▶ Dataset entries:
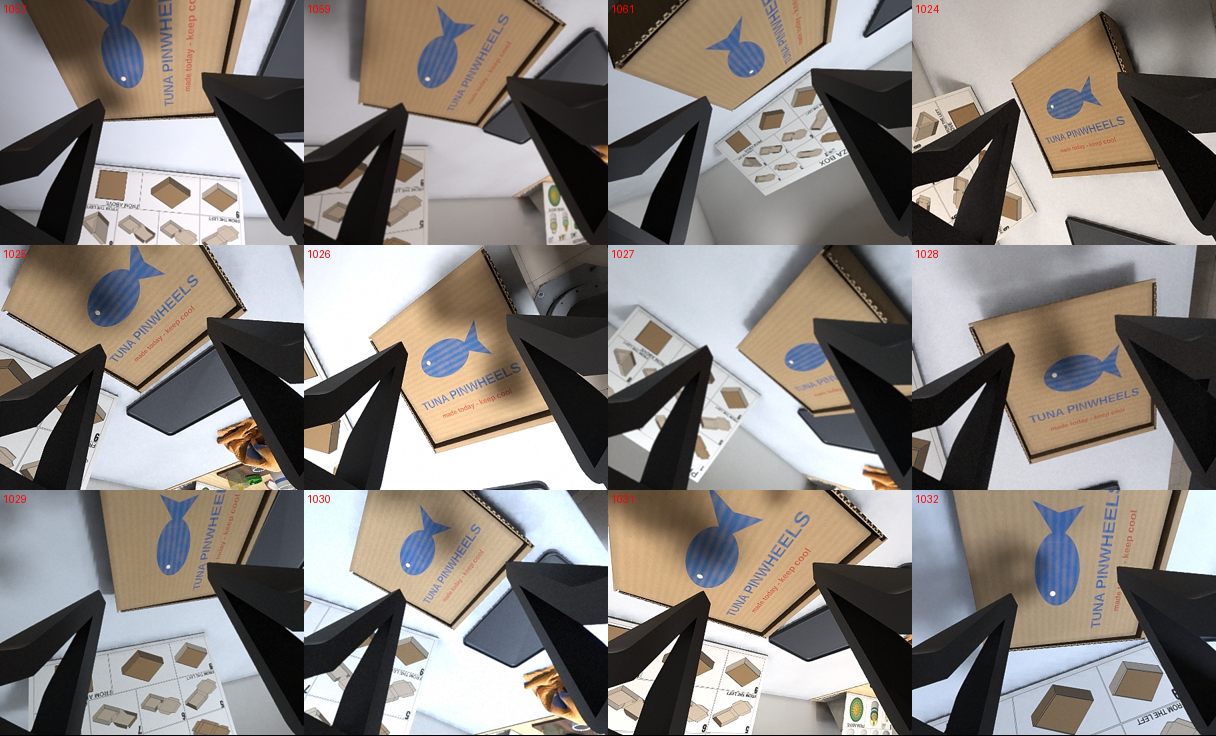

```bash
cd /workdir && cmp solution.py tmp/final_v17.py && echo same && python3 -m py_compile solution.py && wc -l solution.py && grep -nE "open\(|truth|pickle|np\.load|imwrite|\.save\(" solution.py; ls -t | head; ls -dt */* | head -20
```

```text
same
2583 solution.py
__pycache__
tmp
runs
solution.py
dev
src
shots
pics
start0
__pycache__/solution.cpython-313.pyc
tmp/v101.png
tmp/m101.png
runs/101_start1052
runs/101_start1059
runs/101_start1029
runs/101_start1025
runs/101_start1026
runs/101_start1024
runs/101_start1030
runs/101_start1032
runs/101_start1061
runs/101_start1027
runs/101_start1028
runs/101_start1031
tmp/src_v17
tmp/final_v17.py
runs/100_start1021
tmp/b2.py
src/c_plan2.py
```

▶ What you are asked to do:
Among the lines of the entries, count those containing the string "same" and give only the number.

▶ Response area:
2